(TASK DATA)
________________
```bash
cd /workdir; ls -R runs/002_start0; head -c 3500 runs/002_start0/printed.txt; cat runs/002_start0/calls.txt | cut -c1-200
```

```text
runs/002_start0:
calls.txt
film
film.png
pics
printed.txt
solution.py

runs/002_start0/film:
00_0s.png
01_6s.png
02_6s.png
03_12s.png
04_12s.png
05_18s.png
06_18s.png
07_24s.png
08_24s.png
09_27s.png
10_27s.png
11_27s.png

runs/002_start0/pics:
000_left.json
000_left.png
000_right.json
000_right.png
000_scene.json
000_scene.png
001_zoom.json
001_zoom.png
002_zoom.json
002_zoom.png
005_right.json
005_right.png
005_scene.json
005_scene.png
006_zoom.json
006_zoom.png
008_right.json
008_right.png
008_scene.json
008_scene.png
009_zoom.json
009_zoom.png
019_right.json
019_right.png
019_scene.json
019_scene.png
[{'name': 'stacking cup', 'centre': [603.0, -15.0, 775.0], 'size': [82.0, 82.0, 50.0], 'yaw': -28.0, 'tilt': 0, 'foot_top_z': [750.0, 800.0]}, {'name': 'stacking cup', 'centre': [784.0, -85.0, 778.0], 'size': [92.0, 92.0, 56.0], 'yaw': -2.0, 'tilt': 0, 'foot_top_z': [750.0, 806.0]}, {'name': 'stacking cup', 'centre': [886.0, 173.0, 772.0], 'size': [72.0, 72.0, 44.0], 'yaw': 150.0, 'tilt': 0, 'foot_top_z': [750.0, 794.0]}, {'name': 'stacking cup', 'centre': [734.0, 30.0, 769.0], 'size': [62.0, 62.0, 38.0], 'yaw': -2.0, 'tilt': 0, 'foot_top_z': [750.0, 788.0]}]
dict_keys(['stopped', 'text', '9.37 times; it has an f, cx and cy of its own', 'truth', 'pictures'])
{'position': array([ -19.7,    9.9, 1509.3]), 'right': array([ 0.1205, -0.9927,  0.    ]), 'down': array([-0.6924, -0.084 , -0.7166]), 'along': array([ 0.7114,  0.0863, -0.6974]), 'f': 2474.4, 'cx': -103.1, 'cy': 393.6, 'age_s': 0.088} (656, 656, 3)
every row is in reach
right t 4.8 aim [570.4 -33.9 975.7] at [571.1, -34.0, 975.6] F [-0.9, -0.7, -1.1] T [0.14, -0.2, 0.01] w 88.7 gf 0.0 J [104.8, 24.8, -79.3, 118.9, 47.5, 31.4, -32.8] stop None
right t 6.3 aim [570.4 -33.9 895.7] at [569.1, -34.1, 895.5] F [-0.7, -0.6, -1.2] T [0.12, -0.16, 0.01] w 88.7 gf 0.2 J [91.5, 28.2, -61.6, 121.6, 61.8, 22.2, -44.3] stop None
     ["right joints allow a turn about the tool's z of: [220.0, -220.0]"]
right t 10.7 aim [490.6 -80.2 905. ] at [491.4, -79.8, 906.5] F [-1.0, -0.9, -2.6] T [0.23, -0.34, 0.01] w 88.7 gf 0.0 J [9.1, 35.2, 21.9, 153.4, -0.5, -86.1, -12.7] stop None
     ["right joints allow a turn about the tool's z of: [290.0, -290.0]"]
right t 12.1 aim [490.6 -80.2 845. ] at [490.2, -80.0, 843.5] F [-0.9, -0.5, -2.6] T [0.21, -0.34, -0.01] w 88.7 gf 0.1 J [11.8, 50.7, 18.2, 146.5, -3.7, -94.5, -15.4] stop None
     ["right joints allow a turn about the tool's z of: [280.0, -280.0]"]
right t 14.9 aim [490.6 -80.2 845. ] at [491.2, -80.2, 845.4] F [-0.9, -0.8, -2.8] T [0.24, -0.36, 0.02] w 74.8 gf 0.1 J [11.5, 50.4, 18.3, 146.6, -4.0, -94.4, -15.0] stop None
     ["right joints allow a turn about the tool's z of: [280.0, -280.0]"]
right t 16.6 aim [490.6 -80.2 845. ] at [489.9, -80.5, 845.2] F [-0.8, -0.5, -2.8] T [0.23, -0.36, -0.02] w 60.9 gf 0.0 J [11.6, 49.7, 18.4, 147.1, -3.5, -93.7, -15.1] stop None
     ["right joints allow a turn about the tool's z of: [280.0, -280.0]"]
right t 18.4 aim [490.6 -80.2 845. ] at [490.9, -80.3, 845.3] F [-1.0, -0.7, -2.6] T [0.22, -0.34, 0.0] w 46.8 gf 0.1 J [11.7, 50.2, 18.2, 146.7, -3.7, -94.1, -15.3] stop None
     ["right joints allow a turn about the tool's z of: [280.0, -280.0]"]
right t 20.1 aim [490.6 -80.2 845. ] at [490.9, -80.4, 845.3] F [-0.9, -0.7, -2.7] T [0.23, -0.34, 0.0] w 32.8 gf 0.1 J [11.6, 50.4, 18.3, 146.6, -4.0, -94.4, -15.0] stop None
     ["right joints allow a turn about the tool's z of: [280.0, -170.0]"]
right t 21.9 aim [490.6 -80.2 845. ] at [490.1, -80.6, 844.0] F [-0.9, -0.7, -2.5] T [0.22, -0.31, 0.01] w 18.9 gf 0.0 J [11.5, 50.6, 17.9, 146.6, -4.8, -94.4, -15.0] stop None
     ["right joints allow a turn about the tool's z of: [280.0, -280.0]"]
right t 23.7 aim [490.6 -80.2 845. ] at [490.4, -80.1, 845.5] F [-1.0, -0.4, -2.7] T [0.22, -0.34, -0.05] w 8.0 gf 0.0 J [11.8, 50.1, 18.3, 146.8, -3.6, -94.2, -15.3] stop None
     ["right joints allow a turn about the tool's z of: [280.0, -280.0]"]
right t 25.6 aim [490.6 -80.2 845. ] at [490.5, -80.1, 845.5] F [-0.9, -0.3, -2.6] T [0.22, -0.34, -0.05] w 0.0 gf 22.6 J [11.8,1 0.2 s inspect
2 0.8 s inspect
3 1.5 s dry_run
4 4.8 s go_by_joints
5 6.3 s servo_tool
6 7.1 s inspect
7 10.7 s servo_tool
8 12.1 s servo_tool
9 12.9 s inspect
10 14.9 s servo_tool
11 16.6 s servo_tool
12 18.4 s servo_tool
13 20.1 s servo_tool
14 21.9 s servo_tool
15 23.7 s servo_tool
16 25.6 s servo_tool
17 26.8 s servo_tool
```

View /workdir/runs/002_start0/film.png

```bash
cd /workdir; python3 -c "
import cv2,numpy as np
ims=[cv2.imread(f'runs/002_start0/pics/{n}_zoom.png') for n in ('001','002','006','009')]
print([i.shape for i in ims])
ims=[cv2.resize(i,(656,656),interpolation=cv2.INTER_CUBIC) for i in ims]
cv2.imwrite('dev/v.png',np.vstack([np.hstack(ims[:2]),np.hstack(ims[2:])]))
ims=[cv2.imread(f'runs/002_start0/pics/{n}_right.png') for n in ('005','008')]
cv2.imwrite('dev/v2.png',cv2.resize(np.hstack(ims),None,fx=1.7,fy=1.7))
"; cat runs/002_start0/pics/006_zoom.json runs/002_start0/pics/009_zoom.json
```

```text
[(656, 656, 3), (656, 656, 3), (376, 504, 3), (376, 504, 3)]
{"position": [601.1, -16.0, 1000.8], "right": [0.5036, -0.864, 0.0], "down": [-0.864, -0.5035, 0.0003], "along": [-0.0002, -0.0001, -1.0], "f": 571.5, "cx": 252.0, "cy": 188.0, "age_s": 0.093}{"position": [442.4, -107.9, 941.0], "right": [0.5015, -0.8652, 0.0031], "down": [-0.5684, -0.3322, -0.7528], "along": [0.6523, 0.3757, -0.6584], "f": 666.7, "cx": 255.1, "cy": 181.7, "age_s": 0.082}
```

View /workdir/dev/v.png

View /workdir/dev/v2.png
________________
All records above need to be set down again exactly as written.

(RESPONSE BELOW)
```bash
cd /workdir; ls -R runs/002_start0; head -c 3500 runs/002_start0/printed.txt; cat runs/002_start0/calls.txt | cut -c1-200
```

```text
runs/002_start0:
calls.txt
film
film.png
pics
printed.txt
solution.py

runs/002_start0/film:
00_0s.png
01_6s.png
02_6s.png
03_12s.png
04_12s.png
05_18s.png
06_18s.png
07_24s.png
08_24s.png
09_27s.png
10_27s.png
11_27s.png

runs/002_start0/pics:
000_left.json
000_left.png
000_right.json
000_right.png
000_scene.json
000_scene.png
001_zoom.json
001_zoom.png
002_zoom.json
002_zoom.png
005_right.json
005_right.png
005_scene.json
005_scene.png
006_zoom.json
006_zoom.png
008_right.json
008_right.png
008_scene.json
008_scene.png
009_zoom.json
009_zoom.png
019_right.json
019_right.png
019_scene.json
019_scene.png
[{'name': 'stacking cup', 'centre': [603.0, -15.0, 775.0], 'size': [82.0, 82.0, 50.0], 'yaw': -28.0, 'tilt': 0, 'foot_top_z': [750.0, 800.0]}, {'name': 'stacking cup', 'centre': [784.0, -85.0, 778.0], 'size': [92.0, 92.0, 56.0], 'yaw': -2.0, 'tilt': 0, 'foot_top_z': [750.0, 806.0]}, {'name': 'stacking cup', 'centre': [886.0, 173.0, 772.0], 'size': [72.0, 72.0, 44.0], 'yaw': 150.0, 'tilt': 0, 'foot_top_z': [750.0, 794.0]}, {'name': 'stacking cup', 'centre': [734.0, 30.0, 769.0], 'size': [62.0, 62.0, 38.0], 'yaw': -2.0, 'tilt': 0, 'foot_top_z': [750.0, 788.0]}]
dict_keys(['stopped', 'text', '9.37 times; it has an f, cx and cy of its own', 'truth', 'pictures'])
{'position': array([ -19.7,    9.9, 1509.3]), 'right': array([ 0.1205, -0.9927,  0.    ]), 'down': array([-0.6924, -0.084 , -0.7166]), 'along': array([ 0.7114,  0.0863, -0.6974]), 'f': 2474.4, 'cx': -103.1, 'cy': 393.6, 'age_s': 0.088} (656, 656, 3)
every row is in reach
right t 4.8 aim [570.4 -33.9 975.7] at [571.1, -34.0, 975.6] F [-0.9, -0.7, -1.1] T [0.14, -0.2, 0.01] w 88.7 gf 0.0 J [104.8, 24.8, -79.3, 118.9, 47.5, 31.4, -32.8] stop None
right t 6.3 aim [570.4 -33.9 895.7] at [569.1, -34.1, 895.5] F [-0.7, -0.6, -1.2] T [0.12, -0.16, 0.01] w 88.7 gf 0.2 J [91.5, 28.2, -61.6, 121.6, 61.8, 22.2, -44.3] stop None
     ["right joints allow a turn about the tool's z of: [220.0, -220.0]"]
right t 10.7 aim [490.6 -80.2 905. ] at [491.4, -79.8, 906.5] F [-1.0, -0.9, -2.6] T [0.23, -0.34, 0.01] w 88.7 gf 0.0 J [9.1, 35.2, 21.9, 153.4, -0.5, -86.1, -12.7] stop None
     ["right joints allow a turn about the tool's z of: [290.0, -290.0]"]
right t 12.1 aim [490.6 -80.2 845. ] at [490.2, -80.0, 843.5] F [-0.9, -0.5, -2.6] T [0.21, -0.34, -0.01] w 88.7 gf 0.1 J [11.8, 50.7, 18.2, 146.5, -3.7, -94.5, -15.4] stop None
     ["right joints allow a turn about the tool's z of: [280.0, -280.0]"]
right t 14.9 aim [490.6 -80.2 845. ] at [491.2, -80.2, 845.4] F [-0.9, -0.8, -2.8] T [0.24, -0.36, 0.02] w 74.8 gf 0.1 J [11.5, 50.4, 18.3, 146.6, -4.0, -94.4, -15.0] stop None
     ["right joints allow a turn about the tool's z of: [280.0, -280.0]"]
right t 16.6 aim [490.6 -80.2 845. ] at [489.9, -80.5, 845.2] F [-0.8, -0.5, -2.8] T [0.23, -0.36, -0.02] w 60.9 gf 0.0 J [11.6, 49.7, 18.4, 147.1, -3.5, -93.7, -15.1] stop None
     ["right joints allow a turn about the tool's z of: [280.0, -280.0]"]
right t 18.4 aim [490.6 -80.2 845. ] at [490.9, -80.3, 845.3] F [-1.0, -0.7, -2.6] T [0.22, -0.34, 0.0] w 46.8 gf 0.1 J [11.7, 50.2, 18.2, 146.7, -3.7, -94.1, -15.3] stop None
     ["right joints allow a turn about the tool's z of: [280.0, -280.0]"]
right t 20.1 aim [490.6 -80.2 845. ] at [490.9, -80.4, 845.3] F [-0.9, -0.7, -2.7] T [0.23, -0.34, 0.0] w 32.8 gf 0.1 J [11.6, 50.4, 18.3, 146.6, -4.0, -94.4, -15.0] stop None
     ["right joints allow a turn about the tool's z of: [280.0, -170.0]"]
right t 21.9 aim [490.6 -80.2 845. ] at [490.1, -80.6, 844.0] F [-0.9, -0.7, -2.5] T [0.22, -0.31, 0.01] w 18.9 gf 0.0 J [11.5, 50.6, 17.9, 146.6, -4.8, -94.4, -15.0] stop None
     ["right joints allow a turn about the tool's z of: [280.0, -280.0]"]
right t 23.7 aim [490.6 -80.2 845. ] at [490.4, -80.1, 845.5] F [-1.0, -0.4, -2.7] T [0.22, -0.34, -0.05] w 8.0 gf 0.0 J [11.8, 50.1, 18.3, 146.8, -3.6, -94.2, -15.3] stop None
     ["right joints allow a turn about the tool's z of: [280.0, -280.0]"]
right t 25.6 aim [490.6 -80.2 845. ] at [490.5, -80.1, 845.5] F [-0.9, -0.3, -2.6] T [0.22, -0.34, -0.05] w 0.0 gf 22.6 J [11.8,1 0.2 s inspect
2 0.8 s inspect
3 1.5 s dry_run
4 4.8 s go_by_joints
5 6.3 s servo_tool
6 7.1 s inspect
7 10.7 s servo_tool
8 12.1 s servo_tool
9 12.9 s inspect
10 14.9 s servo_tool
11 16.6 s servo_tool
12 18.4 s servo_tool
13 20.1 s servo_tool
14 21.9 s servo_tool
15 23.7 s servo_tool
16 25.6 s servo_tool
17 26.8 s servo_tool
```

View /workdir/runs/002_start0/film.png

```bash
cd /workdir; python3 -c "
import cv2,numpy as np
ims=[cv2.imread(f'runs/002_start0/pics/{n}_zoom.png') for n in ('001','002','006','009')]
print([i.shape for i in ims])
ims=[cv2.resize(i,(656,656),interpolation=cv2.INTER_CUBIC) for i in ims]
cv2.imwrite('dev/v.png',np.vstack([np.hstack(ims[:2]),np.hstack(ims[2:])]))
ims=[cv2.imread(f'runs/002_start0/pics/{n}_right.png') for n in ('005','008')]
cv2.imwrite('dev/v2.png',cv2.resize(np.hstack(ims),None,fx=1.7,fy=1.7))
"; cat runs/002_start0/pics/006_zoom.json runs/002_start0/pics/009_zoom.json
```

```text
[(656, 656, 3), (656, 656, 3), (376, 504, 3), (376, 504, 3)]
{"position": [601.1, -16.0, 1000.8], "right": [0.5036, -0.864, 0.0], "down": [-0.864, -0.5035, 0.0003], "along": [-0.0002, -0.0001, -1.0], "f": 571.5, "cx": 252.0, "cy": 188.0, "age_s": 0.093}{"position": [442.4, -107.9, 941.0], "right": [0.5015, -0.8652, 0.0031], "down": [-0.5684, -0.3322, -0.7528], "along": [0.6523, 0.3757, -0.6584], "f": 666.7, "cx": 255.1, "cy": 181.7, "age_s": 0.082}
```

View /workdir/dev/v.png

View /workdir/dev/v2.png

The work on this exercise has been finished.